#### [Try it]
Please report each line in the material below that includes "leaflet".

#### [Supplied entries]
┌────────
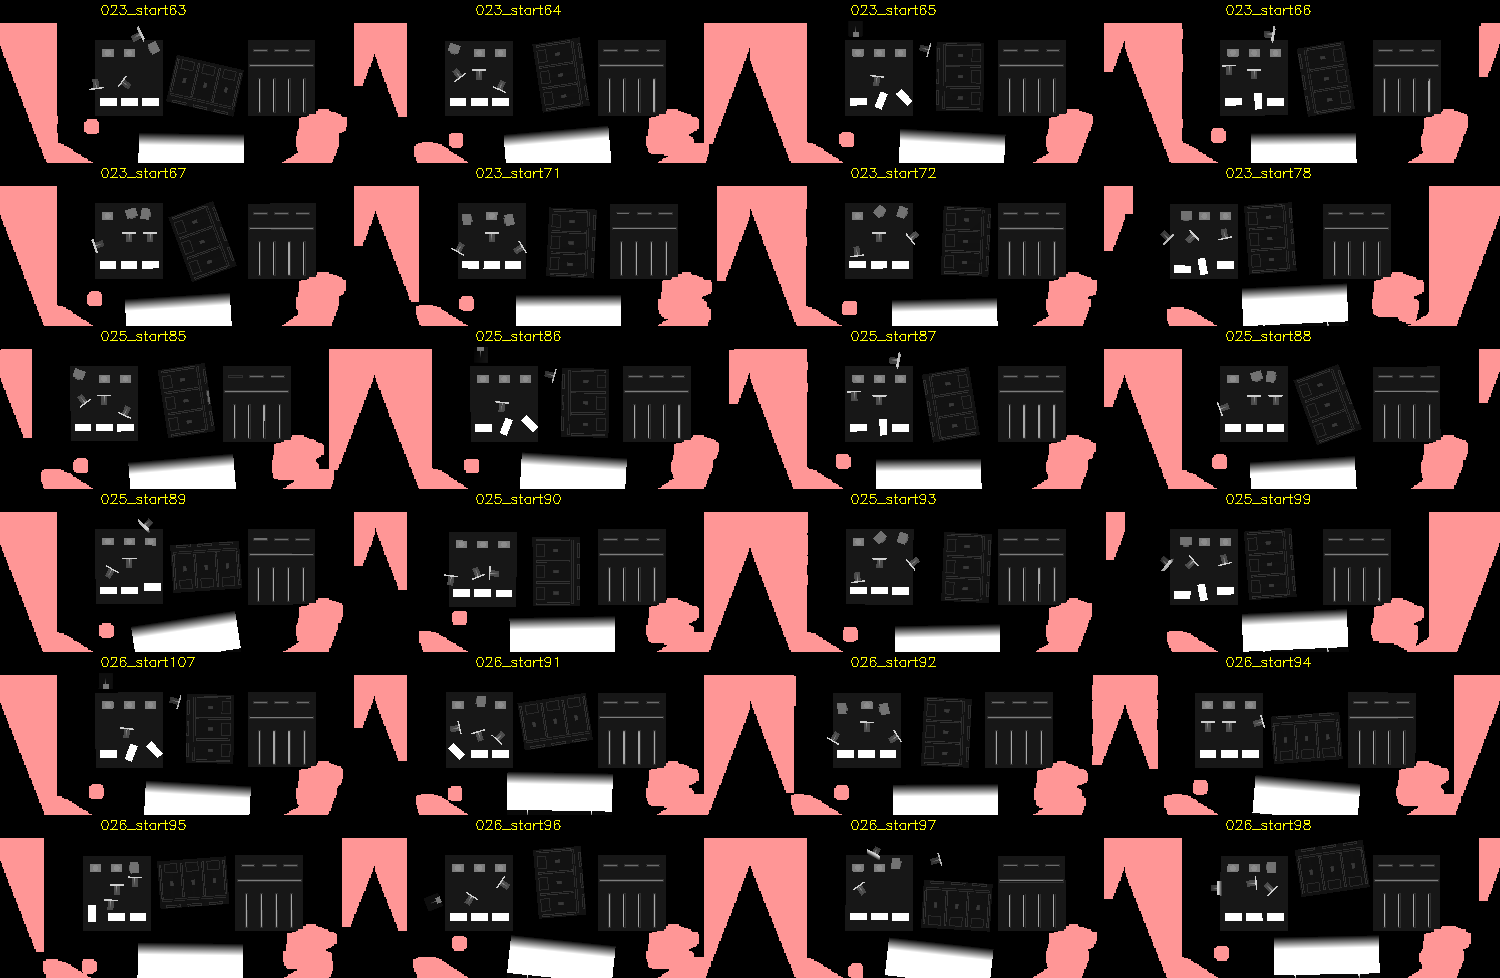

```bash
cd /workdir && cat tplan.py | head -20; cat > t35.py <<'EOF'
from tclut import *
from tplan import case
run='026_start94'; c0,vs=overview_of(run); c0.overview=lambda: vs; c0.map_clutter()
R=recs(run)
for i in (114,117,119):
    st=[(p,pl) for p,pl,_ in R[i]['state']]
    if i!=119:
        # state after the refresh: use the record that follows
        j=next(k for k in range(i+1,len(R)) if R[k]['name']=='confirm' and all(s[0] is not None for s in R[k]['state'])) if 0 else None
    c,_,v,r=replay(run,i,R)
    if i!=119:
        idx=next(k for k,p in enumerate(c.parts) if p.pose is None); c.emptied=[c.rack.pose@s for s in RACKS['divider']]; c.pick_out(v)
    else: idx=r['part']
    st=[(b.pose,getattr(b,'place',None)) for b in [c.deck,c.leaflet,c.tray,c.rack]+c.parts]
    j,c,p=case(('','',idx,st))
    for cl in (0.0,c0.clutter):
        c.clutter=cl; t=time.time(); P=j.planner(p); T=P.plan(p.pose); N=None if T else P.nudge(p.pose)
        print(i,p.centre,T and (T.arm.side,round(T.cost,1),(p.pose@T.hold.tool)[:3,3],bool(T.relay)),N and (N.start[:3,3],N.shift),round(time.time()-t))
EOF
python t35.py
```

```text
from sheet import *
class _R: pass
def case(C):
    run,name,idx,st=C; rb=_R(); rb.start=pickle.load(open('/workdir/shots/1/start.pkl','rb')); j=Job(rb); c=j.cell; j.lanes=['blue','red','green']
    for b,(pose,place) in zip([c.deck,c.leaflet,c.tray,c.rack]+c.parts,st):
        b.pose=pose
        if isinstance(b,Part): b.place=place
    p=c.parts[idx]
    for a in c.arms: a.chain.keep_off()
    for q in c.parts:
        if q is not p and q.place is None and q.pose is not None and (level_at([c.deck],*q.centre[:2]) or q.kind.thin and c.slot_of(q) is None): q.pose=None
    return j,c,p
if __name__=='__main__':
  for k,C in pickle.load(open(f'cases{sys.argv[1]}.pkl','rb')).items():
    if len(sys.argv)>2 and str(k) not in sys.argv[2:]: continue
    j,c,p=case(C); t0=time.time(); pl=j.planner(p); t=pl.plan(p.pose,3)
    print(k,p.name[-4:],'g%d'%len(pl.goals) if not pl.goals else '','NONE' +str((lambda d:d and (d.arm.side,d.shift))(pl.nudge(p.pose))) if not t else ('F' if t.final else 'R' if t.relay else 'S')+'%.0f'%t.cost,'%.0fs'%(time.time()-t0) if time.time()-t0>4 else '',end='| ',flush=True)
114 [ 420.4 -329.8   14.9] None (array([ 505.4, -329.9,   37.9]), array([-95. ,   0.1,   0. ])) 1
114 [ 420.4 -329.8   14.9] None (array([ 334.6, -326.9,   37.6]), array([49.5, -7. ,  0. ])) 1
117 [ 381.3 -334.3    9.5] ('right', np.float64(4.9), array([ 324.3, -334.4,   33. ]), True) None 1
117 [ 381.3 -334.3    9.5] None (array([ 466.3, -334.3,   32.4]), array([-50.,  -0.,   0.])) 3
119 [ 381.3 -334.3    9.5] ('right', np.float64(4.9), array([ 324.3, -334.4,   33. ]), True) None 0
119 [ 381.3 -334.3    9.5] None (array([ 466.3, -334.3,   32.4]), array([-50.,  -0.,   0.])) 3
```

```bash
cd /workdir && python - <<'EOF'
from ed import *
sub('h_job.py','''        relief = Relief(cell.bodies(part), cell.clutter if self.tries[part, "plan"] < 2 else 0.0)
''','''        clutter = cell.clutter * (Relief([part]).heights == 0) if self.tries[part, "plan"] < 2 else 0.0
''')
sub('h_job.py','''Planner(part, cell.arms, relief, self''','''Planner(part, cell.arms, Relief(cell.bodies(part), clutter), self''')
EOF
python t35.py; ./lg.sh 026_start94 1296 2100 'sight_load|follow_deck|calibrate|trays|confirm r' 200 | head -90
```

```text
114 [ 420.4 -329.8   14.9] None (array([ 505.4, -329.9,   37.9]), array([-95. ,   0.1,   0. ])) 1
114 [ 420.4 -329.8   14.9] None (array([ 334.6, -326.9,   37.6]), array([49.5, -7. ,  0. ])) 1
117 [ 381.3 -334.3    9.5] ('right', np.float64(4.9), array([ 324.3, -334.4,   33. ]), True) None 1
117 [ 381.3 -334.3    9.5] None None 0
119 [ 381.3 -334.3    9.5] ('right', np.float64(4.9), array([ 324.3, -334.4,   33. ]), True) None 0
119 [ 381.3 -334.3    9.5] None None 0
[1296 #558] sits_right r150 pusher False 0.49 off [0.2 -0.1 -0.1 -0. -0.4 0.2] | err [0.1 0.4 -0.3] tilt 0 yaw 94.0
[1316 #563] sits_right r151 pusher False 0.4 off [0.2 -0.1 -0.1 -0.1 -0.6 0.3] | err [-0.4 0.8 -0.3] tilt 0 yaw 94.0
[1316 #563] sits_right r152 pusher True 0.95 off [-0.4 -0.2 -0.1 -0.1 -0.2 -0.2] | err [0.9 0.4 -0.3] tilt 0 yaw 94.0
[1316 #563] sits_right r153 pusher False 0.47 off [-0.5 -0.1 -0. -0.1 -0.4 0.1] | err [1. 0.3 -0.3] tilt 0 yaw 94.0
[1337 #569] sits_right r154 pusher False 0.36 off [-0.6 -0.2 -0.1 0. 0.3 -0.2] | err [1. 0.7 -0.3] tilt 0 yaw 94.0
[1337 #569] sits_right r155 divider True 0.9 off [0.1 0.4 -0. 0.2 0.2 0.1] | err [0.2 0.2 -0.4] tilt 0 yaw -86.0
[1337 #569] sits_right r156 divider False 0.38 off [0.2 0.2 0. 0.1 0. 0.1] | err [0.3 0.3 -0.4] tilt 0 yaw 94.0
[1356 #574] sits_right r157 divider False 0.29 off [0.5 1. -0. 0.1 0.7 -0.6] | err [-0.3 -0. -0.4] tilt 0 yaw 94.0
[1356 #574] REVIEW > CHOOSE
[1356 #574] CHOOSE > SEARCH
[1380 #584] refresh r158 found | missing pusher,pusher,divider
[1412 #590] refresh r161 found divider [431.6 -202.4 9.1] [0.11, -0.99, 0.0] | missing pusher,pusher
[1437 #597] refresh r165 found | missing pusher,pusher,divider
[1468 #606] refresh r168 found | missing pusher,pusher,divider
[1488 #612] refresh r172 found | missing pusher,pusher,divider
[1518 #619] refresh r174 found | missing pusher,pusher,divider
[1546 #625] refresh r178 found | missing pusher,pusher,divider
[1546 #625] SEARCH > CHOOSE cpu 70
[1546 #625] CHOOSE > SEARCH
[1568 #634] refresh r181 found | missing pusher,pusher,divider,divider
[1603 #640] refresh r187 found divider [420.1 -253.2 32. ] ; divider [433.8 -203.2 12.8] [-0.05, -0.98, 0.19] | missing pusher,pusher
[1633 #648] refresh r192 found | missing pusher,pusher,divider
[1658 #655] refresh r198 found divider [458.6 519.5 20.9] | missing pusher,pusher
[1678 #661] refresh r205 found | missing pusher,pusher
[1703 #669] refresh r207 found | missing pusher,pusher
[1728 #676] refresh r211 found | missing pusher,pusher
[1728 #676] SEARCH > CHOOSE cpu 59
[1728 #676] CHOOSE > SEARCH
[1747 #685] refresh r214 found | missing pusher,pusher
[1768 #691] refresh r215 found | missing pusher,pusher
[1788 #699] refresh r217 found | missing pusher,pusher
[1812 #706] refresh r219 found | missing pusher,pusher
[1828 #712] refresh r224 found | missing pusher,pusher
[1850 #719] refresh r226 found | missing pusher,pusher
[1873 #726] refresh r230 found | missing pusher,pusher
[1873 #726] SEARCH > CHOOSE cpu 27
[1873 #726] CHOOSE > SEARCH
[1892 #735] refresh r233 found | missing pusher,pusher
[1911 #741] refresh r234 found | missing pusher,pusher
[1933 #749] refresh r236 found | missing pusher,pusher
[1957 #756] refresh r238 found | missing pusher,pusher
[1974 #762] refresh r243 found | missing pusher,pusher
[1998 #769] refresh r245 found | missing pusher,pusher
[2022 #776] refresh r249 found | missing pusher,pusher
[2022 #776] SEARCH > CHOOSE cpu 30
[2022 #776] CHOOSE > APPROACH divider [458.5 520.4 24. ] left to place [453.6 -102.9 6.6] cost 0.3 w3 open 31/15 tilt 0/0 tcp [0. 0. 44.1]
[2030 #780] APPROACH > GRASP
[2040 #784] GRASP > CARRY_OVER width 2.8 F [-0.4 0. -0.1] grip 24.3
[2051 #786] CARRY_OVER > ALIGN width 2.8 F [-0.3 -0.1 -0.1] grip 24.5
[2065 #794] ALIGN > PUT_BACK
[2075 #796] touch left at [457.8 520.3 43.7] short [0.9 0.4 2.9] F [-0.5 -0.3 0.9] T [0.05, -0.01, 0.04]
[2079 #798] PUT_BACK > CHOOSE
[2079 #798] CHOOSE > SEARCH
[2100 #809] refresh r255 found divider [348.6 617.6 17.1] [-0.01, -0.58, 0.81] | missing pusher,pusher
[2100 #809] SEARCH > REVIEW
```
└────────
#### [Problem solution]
    st=[(b.pose,getattr(b,'place',None)) for b in [c.deck,c.leaflet,c.tray,c.rack]+c.parts]
    for b,(pose,place) in zip([c.deck,c.leaflet,c.tray,c.rack]+c.parts,st):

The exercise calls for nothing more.